Спустившись на нижнюю террасу, неприятно удивился каким-то мелким дамбам, пирсам и волнорезам, перечеркивающим и перегораживающим прибрежную часть моря. Это было не нужно и навязчиво, как соринка в глазу, мешало почувствовать себя прежним Кокой. «И все им неймется», — досадовал он.
«Наше место», к счастью, было не тронуто, наоборот, даже заросло, помимо слегка потолстевших знакомых акаций и софор, стрелами чумака, дерезой и жасмином. Ничего особенного, ложбинка под обрывом, не видная с дороги, где в детстве можно было разжигать костер, почти не боясь пограничников и местных среднефонтанских жлобов. Над костром жарился на зеленых прутиках шашлык из хлеба и сала или колбасы, в золе пеклась картошка. Запивалось все это зеленоватым кислым вином. С пачки сигарет «Шипка» торжественно снималась целлофановая ленточка, прикуривать следовало от костра.

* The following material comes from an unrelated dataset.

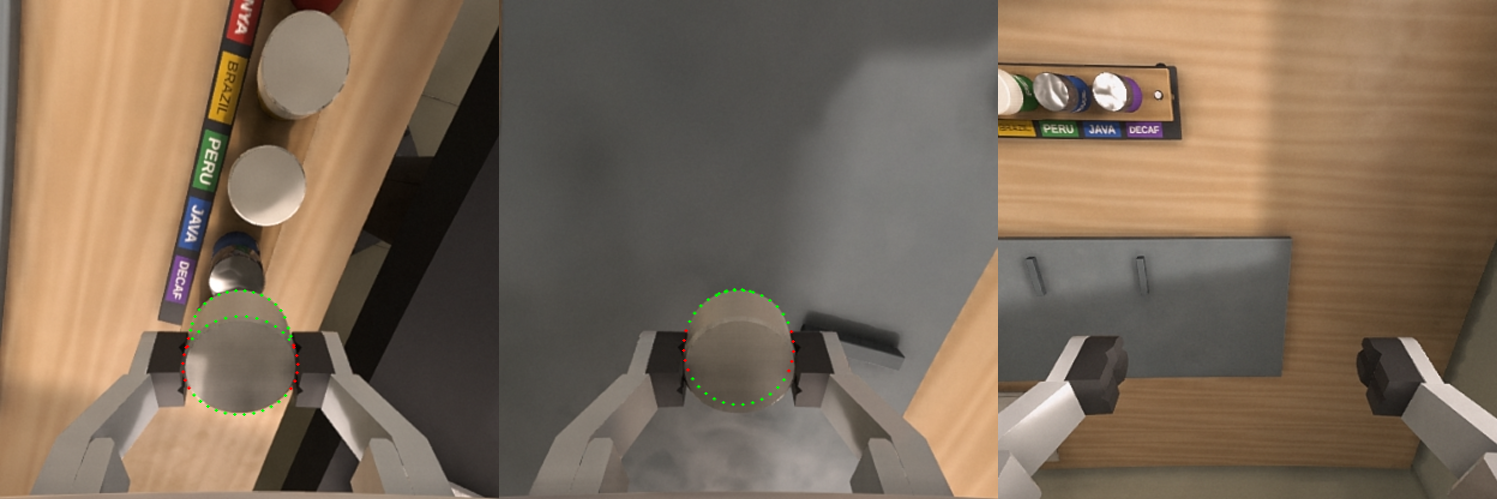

После трапезы спускались к воде в маленькую бухту с торчащей посередине скалой из желтого ракушечника. Невысокий обрыв бухты порос голубой травой без названия с сиреневыми мелкими цветочками, лебедой и полынью. Нужно было попасть галькой по уплывающей в море бутылке или щепке, а то и, если это было ранней весной, покататься на небольших опасных льдинах. Вода весной была почти пресной, серого речного цвета, иногда лишь в завороте небольшой волны чудился летний соленый запах гниющих водорослей.
Рыбу не ловили — не путали жанры, рыбалка была отдельным, серьезным делом, без вина и этюдников. К концу дня вспоминалось про этюды, нужно было показать что-нибудь дома, для отмазки. Писать было трудно и неинтересно, зато можно было молча смотреть на нырка, маленького и утлого по сравнению с мартынами. Черная уточка будто специально поджидала волну побольше и ныряла в последний момент, вот-вот накроет, под стеклянный ее гребень, долго, каждый раз слишком, пропадала под водой и выскакивала всегда в неожиданном месте.
Господи, и всего-то. Да все пацаны так живут, а то и поинтересней. Вот тебе и хадж.
Сидеть в ложбинке не хотелось, никакое это не «наше место», просто ямка в будяках, каких много. Нарастало раздражение, болела голова. «Сколько лет я уже здесь не был, — вспоминал Кока, — пять лет в Ташкенте, до этого — Питер… Неужели с тех самых пор?»
Та самая бухточка, именовавшаяся университетским пляжем, была неузнаваема. Скалу взорвали, а гальку, с лысинами крупного песка, засыпали зачем-то гранитным строительным щебнем. Слева незнакомый пирс неизвестного назначения уходил в море метров на пятьдесят. Бетонный поначалу, дальше был он просто сварной конструкцией из тавра и швеллера. На конце пирса к железяке проволокой прикручена белая доска, на которой красным художественно было выведено: ТЕБЕ ТУДА НАДО?